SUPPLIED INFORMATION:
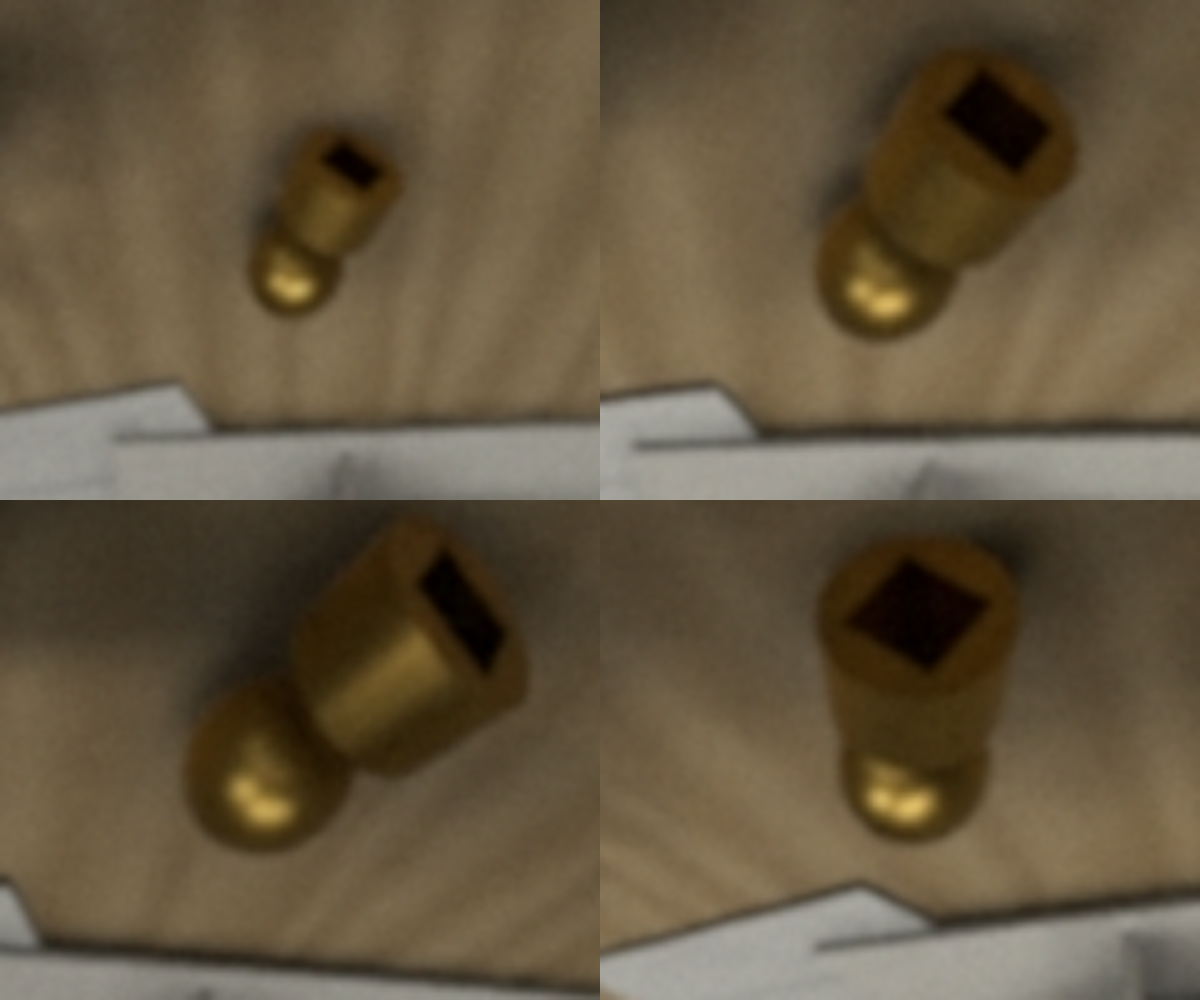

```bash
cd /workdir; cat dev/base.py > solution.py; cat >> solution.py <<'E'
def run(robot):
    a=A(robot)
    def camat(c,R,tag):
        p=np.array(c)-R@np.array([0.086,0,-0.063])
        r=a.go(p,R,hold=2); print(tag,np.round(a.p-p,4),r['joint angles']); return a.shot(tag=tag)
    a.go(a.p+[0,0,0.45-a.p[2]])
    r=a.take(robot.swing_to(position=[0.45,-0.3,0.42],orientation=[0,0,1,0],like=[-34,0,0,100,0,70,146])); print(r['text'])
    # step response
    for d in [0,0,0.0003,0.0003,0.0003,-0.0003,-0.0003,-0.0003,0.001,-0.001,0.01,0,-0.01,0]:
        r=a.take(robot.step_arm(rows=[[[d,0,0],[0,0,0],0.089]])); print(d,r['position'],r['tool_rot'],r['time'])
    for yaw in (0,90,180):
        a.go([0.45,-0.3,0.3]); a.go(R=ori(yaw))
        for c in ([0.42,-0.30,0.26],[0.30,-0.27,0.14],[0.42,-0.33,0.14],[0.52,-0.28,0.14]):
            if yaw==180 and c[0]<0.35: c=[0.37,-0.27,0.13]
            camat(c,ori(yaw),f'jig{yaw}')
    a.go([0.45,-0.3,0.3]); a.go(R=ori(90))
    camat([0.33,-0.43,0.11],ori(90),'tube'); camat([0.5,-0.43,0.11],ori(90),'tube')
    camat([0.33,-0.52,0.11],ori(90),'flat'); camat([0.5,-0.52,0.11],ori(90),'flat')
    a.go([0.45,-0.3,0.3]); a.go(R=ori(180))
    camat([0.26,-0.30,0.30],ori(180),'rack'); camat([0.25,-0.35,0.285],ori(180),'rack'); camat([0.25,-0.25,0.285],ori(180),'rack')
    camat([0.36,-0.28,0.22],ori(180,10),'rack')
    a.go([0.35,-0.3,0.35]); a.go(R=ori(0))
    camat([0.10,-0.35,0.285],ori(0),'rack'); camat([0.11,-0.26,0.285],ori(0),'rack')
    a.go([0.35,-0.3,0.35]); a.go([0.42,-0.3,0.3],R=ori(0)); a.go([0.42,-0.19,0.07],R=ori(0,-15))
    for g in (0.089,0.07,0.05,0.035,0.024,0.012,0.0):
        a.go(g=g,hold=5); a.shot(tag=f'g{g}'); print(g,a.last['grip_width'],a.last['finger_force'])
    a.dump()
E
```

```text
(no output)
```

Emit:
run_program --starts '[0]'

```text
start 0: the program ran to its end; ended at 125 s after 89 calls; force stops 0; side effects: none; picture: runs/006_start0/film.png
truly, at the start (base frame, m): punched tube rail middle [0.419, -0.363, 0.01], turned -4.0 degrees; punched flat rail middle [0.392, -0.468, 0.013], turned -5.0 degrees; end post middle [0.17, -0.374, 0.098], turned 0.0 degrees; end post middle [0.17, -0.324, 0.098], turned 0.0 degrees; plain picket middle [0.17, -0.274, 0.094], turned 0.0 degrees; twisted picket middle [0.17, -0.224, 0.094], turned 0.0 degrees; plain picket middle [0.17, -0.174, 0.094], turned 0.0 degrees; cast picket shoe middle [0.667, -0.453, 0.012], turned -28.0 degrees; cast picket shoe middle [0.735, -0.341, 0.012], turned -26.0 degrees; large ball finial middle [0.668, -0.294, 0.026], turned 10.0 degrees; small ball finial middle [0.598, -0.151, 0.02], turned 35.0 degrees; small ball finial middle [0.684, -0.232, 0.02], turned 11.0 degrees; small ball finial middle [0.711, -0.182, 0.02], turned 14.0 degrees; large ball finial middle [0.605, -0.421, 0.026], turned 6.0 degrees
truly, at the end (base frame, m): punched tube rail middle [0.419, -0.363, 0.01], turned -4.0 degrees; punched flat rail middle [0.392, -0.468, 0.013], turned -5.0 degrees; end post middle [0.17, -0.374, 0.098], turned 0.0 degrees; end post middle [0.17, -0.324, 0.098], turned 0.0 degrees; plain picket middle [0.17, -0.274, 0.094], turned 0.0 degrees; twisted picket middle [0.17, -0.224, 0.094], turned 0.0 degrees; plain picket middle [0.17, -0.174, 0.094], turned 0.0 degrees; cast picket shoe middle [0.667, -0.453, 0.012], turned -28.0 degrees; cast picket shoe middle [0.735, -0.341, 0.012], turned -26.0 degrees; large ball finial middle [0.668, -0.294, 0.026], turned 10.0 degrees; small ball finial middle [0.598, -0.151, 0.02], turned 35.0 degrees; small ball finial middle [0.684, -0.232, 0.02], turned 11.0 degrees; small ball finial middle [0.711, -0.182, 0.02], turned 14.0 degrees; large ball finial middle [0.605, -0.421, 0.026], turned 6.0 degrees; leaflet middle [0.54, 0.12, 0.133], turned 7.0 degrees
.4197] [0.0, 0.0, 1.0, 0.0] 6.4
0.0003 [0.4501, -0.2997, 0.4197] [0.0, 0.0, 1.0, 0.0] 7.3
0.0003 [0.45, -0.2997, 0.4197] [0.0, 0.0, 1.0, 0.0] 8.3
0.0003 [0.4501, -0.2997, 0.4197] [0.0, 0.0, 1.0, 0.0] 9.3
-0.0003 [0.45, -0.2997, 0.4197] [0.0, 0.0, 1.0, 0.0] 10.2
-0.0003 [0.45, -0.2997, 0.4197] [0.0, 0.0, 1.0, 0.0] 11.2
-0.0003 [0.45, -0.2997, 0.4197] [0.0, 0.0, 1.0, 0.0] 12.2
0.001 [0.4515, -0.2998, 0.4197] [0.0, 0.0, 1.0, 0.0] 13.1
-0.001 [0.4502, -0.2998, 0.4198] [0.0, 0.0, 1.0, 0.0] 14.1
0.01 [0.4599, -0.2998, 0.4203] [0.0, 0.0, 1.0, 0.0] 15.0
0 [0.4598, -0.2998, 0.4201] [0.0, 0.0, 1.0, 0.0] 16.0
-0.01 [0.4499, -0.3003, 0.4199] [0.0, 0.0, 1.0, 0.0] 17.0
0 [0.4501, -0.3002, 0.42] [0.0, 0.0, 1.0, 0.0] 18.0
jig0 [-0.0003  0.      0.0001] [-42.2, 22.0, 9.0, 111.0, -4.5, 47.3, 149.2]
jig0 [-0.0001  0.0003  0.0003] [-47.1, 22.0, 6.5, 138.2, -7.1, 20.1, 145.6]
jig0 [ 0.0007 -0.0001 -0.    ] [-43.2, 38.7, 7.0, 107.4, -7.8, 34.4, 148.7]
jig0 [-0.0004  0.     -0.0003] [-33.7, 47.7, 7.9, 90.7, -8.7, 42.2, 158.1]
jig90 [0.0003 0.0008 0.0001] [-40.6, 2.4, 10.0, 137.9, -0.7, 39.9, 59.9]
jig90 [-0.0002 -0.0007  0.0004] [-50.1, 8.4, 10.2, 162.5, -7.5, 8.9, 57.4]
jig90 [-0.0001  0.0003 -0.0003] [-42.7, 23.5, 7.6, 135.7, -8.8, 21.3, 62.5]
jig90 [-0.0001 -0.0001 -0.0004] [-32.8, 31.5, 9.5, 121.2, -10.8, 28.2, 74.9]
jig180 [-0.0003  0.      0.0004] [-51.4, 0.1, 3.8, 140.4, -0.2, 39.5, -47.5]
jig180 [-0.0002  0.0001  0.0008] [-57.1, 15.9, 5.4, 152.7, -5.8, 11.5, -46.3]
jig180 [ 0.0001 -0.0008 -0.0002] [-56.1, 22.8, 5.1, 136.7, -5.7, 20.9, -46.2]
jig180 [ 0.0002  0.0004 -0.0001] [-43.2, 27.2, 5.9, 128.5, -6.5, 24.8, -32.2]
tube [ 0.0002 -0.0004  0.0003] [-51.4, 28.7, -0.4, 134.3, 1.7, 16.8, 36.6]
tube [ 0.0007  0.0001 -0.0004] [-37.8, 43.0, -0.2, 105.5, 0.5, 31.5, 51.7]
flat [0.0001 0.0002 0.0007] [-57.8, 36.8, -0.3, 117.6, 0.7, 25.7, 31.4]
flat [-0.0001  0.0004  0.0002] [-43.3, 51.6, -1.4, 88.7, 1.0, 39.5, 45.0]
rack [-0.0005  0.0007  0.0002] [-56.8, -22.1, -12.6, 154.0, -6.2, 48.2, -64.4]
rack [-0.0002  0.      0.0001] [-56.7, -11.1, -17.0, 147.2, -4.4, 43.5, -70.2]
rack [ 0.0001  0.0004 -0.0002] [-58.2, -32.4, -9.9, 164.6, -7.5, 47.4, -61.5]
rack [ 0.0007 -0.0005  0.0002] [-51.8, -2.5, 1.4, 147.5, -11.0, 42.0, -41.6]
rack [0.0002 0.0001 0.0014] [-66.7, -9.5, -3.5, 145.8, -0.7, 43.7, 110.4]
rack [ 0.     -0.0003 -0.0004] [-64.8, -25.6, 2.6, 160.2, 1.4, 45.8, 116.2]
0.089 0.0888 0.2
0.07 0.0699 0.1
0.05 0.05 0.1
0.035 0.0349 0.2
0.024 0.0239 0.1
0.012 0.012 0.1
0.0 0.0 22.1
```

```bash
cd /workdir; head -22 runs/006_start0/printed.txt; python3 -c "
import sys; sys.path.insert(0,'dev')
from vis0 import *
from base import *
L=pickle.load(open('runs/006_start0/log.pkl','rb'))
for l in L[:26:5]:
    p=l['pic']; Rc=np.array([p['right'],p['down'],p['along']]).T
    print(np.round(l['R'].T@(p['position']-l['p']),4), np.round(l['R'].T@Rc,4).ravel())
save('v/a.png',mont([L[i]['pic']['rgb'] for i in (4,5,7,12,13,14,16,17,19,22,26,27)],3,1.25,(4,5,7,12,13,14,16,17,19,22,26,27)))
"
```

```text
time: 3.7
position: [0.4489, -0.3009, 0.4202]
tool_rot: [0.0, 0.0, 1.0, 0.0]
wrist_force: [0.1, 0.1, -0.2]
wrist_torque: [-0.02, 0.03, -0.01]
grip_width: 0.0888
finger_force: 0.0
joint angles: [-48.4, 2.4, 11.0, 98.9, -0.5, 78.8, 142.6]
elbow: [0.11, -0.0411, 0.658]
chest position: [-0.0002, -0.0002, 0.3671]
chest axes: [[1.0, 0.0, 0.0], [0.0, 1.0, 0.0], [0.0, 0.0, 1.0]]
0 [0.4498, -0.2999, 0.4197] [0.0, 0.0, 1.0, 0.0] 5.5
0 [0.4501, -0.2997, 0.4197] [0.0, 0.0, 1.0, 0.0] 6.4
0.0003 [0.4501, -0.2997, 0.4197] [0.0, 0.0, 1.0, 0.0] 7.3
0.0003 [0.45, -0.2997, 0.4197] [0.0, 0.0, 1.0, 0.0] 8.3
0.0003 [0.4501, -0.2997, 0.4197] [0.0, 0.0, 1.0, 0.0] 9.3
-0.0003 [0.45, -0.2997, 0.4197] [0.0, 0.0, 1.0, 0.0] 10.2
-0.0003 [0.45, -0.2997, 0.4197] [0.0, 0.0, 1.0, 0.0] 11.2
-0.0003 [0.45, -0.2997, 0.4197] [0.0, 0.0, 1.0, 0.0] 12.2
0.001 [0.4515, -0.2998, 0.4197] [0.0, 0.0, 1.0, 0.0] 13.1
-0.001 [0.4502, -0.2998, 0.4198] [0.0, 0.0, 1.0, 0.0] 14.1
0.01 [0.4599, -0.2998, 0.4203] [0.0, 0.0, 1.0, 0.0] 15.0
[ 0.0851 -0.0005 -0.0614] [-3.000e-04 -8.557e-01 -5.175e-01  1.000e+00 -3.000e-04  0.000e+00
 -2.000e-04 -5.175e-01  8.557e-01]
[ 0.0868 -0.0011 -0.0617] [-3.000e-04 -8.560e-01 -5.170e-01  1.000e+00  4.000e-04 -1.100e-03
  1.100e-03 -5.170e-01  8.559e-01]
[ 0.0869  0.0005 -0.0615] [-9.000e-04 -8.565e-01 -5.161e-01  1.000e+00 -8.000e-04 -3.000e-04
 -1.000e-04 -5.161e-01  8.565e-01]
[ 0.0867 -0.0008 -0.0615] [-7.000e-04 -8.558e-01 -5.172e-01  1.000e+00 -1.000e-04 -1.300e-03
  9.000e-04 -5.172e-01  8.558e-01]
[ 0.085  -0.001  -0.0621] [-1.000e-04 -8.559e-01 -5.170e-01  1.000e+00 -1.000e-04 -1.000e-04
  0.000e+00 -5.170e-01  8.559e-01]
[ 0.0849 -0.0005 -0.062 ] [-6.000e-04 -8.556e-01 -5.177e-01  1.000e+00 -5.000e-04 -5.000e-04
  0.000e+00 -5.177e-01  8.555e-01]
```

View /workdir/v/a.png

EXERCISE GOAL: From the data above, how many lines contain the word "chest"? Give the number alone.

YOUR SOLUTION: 2